Pundits and policymakers are missing the big worry about the Obama administration's Iranian nuclear deal: its greatest impact is not ensuring that Iran doesn't get the bomb, but that the Saudis will.
Indeed, the risk of arms race in the Middle East -- on a nuclear hair trigger -- just went up rather dramatically. And it increasingly looks like the coming Sunni-Shiite war will be nuclearized.

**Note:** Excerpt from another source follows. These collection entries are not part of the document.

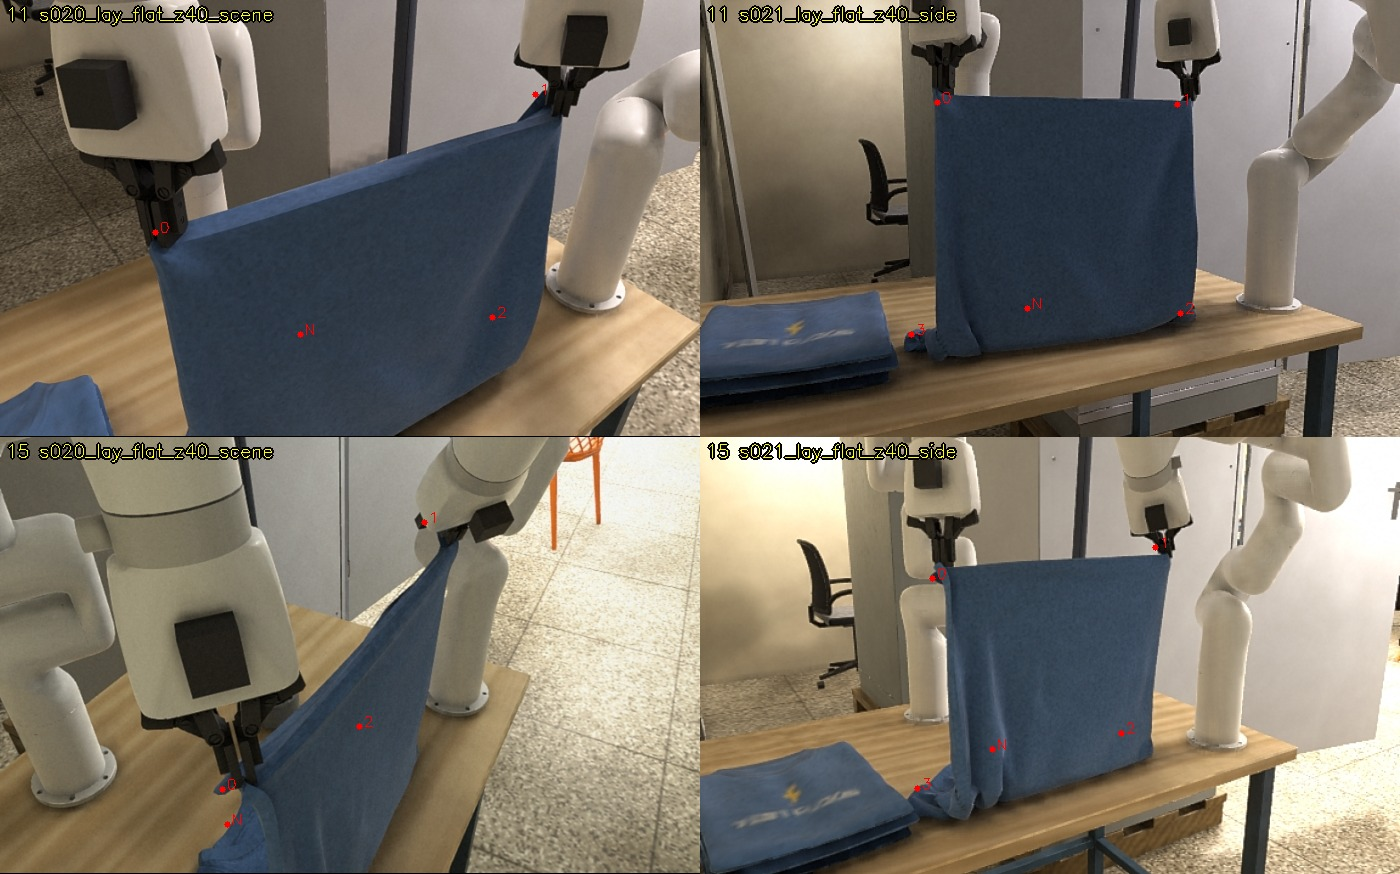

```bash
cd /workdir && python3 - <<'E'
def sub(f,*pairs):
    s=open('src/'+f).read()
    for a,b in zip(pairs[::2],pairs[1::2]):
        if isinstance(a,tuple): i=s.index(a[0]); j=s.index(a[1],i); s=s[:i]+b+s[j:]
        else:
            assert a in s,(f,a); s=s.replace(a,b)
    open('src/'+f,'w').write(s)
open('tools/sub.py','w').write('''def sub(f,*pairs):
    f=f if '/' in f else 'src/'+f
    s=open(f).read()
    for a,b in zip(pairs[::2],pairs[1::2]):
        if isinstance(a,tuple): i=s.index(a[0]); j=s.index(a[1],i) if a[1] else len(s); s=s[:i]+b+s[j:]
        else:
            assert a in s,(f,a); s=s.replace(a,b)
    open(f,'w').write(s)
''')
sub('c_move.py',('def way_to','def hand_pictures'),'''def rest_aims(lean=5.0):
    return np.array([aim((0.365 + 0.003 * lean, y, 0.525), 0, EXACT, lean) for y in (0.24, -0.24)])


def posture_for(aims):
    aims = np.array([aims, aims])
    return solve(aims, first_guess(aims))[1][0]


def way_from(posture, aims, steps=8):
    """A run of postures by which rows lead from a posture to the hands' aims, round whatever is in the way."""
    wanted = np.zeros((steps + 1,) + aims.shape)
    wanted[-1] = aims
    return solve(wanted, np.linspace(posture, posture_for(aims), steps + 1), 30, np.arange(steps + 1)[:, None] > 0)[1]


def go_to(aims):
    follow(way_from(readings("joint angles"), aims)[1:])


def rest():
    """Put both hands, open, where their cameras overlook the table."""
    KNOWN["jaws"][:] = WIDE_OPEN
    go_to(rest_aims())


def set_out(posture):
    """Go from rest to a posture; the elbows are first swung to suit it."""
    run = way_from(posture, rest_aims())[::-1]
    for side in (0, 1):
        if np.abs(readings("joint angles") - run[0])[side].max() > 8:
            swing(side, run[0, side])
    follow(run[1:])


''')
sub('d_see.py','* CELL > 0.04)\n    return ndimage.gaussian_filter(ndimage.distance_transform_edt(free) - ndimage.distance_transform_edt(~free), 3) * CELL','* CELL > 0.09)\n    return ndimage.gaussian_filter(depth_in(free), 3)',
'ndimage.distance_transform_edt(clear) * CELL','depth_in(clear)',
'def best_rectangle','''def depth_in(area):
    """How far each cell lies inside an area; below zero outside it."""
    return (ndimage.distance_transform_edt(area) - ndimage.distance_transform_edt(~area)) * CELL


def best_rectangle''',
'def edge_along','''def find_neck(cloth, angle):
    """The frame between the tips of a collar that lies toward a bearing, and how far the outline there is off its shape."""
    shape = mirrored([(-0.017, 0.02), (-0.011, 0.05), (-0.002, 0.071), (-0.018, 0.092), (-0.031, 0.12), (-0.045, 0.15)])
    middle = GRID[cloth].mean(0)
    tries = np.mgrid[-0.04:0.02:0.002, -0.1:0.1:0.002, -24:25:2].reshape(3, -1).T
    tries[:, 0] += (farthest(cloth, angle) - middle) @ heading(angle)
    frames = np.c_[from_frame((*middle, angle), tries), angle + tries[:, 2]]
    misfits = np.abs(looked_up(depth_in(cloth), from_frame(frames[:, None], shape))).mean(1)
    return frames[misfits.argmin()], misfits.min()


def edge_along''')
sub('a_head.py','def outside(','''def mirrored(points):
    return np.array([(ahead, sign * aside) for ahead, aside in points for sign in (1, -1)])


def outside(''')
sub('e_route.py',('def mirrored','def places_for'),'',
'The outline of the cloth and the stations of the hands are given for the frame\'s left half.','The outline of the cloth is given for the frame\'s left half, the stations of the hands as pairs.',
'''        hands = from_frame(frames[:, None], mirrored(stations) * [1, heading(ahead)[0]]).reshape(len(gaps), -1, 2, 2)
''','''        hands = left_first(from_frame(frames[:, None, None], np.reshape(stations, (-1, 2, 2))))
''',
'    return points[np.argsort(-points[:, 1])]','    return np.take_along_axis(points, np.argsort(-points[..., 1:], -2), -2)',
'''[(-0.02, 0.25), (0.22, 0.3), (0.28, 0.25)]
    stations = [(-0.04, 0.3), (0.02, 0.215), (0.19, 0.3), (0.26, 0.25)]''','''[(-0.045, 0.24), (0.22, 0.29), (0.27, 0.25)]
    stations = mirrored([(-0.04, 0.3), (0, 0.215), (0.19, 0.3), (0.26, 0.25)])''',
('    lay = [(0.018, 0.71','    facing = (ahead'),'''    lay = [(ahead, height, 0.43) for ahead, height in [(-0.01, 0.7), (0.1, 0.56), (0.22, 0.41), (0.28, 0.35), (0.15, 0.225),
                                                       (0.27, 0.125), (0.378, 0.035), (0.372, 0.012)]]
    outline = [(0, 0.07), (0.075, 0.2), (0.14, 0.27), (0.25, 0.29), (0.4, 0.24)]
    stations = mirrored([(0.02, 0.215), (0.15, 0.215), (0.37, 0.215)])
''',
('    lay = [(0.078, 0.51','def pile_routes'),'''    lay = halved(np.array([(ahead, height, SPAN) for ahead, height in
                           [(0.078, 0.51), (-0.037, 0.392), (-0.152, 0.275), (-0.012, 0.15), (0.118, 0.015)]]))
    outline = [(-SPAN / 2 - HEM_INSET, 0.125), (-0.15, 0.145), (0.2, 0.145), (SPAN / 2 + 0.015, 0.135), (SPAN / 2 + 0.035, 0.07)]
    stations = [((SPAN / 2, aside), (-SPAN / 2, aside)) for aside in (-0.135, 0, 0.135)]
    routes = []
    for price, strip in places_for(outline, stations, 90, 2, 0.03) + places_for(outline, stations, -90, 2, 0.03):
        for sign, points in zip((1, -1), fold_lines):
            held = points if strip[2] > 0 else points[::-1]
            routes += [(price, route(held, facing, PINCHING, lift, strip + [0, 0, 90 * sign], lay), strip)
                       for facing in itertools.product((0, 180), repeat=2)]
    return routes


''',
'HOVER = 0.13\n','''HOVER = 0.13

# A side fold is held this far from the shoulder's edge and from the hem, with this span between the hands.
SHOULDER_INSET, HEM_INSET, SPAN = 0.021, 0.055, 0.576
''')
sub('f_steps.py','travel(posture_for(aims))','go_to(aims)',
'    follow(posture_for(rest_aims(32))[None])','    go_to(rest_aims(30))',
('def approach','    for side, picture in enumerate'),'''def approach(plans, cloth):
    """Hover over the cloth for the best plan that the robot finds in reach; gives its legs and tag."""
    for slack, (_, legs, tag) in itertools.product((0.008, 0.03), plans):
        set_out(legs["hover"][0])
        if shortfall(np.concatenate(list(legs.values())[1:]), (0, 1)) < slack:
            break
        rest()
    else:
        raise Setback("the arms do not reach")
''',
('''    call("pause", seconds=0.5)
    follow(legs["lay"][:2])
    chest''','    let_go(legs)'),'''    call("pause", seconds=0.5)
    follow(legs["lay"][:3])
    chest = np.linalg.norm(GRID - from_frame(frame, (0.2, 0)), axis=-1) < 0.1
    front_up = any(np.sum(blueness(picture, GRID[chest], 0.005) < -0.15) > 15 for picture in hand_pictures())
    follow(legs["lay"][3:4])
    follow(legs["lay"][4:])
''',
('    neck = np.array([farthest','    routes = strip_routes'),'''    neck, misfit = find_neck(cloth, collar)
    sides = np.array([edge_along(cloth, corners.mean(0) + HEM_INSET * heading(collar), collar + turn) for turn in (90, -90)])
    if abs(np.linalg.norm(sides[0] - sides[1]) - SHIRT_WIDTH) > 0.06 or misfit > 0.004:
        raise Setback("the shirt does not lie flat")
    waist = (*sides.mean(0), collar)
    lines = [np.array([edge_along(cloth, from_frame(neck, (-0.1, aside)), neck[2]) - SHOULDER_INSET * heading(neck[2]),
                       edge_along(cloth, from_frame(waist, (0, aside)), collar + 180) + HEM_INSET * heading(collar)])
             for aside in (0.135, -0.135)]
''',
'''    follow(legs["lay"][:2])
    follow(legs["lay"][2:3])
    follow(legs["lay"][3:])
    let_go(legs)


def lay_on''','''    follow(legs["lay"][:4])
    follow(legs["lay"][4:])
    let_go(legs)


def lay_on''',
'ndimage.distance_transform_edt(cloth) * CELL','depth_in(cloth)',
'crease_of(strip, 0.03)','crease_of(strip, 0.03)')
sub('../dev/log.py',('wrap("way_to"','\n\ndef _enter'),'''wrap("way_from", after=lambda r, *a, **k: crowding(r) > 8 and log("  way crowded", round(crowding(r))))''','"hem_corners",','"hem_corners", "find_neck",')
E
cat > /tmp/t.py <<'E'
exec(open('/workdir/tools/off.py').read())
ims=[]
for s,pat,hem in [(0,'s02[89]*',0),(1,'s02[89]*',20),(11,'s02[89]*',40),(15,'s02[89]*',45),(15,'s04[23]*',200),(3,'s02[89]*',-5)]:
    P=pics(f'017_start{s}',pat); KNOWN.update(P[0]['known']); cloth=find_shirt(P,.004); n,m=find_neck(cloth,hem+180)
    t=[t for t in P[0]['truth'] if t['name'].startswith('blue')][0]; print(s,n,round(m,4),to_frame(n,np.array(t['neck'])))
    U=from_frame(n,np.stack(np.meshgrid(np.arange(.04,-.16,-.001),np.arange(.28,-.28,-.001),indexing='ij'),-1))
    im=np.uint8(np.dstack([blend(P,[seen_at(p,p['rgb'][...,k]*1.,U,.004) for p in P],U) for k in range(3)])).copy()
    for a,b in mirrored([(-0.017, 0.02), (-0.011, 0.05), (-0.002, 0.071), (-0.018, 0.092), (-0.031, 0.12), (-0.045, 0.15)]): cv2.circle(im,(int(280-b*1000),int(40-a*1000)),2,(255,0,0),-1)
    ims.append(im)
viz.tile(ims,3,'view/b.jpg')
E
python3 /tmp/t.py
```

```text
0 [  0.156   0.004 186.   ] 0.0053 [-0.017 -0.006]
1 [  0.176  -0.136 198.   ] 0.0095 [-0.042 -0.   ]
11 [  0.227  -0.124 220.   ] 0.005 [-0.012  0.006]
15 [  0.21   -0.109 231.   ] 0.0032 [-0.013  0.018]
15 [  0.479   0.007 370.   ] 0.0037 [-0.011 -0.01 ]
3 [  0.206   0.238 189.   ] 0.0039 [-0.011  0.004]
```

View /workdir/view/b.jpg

Two aspects of the agreement, in particular, will consolidate Saudi fears that an Iranian bomb is now almost certainly coming to a theater near them. First, the pre-emptive concession that the comprehensive solution still to be negotiated will leave Iran with a permanent capability to enrich uranium -- the key component of any program to develop nuclear weapons. In the blink of an eye, and without adequate notice or explanation to key allies who believe their national existence hangs in the balance, the United States appears to have fatally compromised the long-standing, legally-binding requirements of at least five United Nations Security Council resolutions. If the Saudis needed any confirmation that last month's rejection of a Security Council seat was merited -- on grounds that U.S. retrenchment has rendered the organization not just irrelevant, but increasingly dangerous to the kingdom's core interests -- they just got it, in spades.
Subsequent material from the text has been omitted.